La doctrine de Djélâl-ed-dîn jaillit de sa rencontre avec Chems-ed-dîn Tébrîzi. On peut dire que Chems-ed-dîn et Djélâl-ed-dîn se combinèrent de manière à former un composé qui différait de chacun d’eux pris séparément. Voici le récit de cette rencontre : Chems-ed-dîn avait déjà beaucoup médité et voyagé. Un jour il se dit à lui-même : « J’ai besoin de trouver une âme avec qui causer sur les choses de la création ». Il eut un rêve, et dans ce rêve, Dieu lui dit : « Il faut que vous alliez à Konya pour y trouver Djélâl-ed-dîn » 7. Chems-ed-dîn quitta son pays et vint à Konya ; il prit des habits de mendiant pour cacher ou pour dissimuler son état, et quand il vit passer Djélâl-ed-dîn entouré de ses nombreux élèves et monté sur un mulet, il l’aborda et lui dit : « Dis-moi si Mahomet, envoyé de Dieu, était grand ou bien Bâyazîd ? » Roûmî, très étonné, répondit que c’était là une étrange question, étant donné que Mahomet était le prince de tous les prophètes et de tous les saints, tandis que Bâyazîd n’était qu’un homme. « Que veut dire, en ce cas », répliqua Chems-ed-dîn, « ce que le prophète a dit : “Sois exalté ! Nous ne T’avons pas connu comme Tu mérites de l’être”, tandis que Bâyazîd a dit : “Que je sois exalté ! Que ma dignité est haute, je suis le Sultan des Sultans” ? » 8 Cette question ainsi posée enflamma Djélâl-ed-dîn, à la manière d’une allumette.

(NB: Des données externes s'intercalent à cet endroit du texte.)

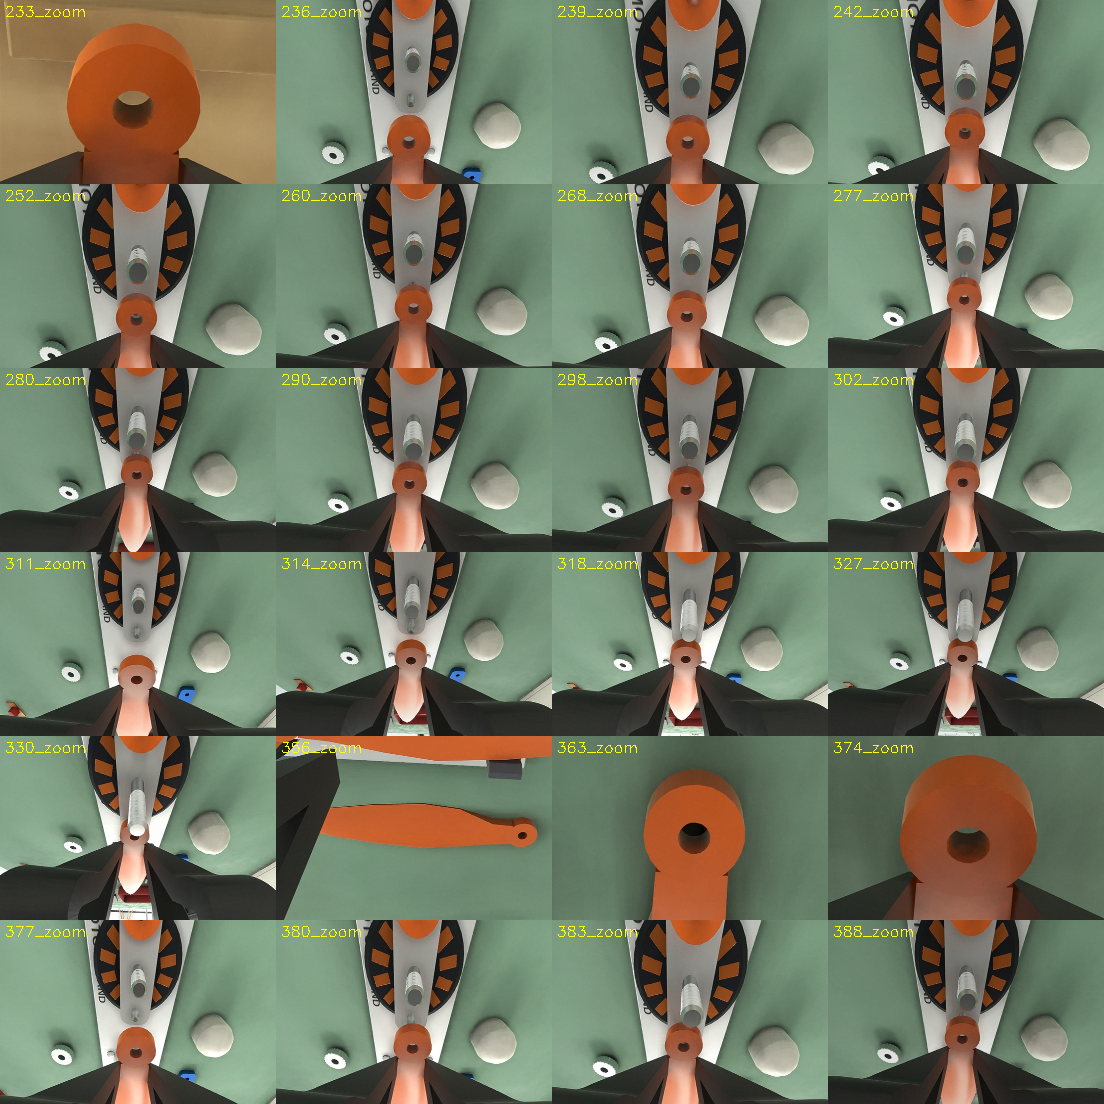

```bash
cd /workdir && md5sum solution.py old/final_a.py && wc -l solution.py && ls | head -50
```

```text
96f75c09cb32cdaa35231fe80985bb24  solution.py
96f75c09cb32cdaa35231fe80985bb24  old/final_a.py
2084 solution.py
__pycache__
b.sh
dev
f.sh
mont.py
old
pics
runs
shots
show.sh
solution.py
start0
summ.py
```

Il tomba évanoui, et quand il revint à lui, il emmena Chems-ed-dîn dans son collège, pour lui montrer quelques livres. Chems-ed-dîn les jeta dans un bassin rempli d’eau. « Les livres ne valent rien », convint Djélâl-ed-dîn 9, « pourtant, il en est un que je voudrais garder ». Alors Chems-ed-dîn, sans autre indication, retira du bassin « Le Livre des secrets » d’Attar auquel songeait Djélâl-ed-dîn. Et sur ce livre, il y avait de la poussière, et pas une seule goutte d’eau.
« Tous les cœurs sur lesquels souffle ma brise s’épanouissent comme un jardin plein de lumière »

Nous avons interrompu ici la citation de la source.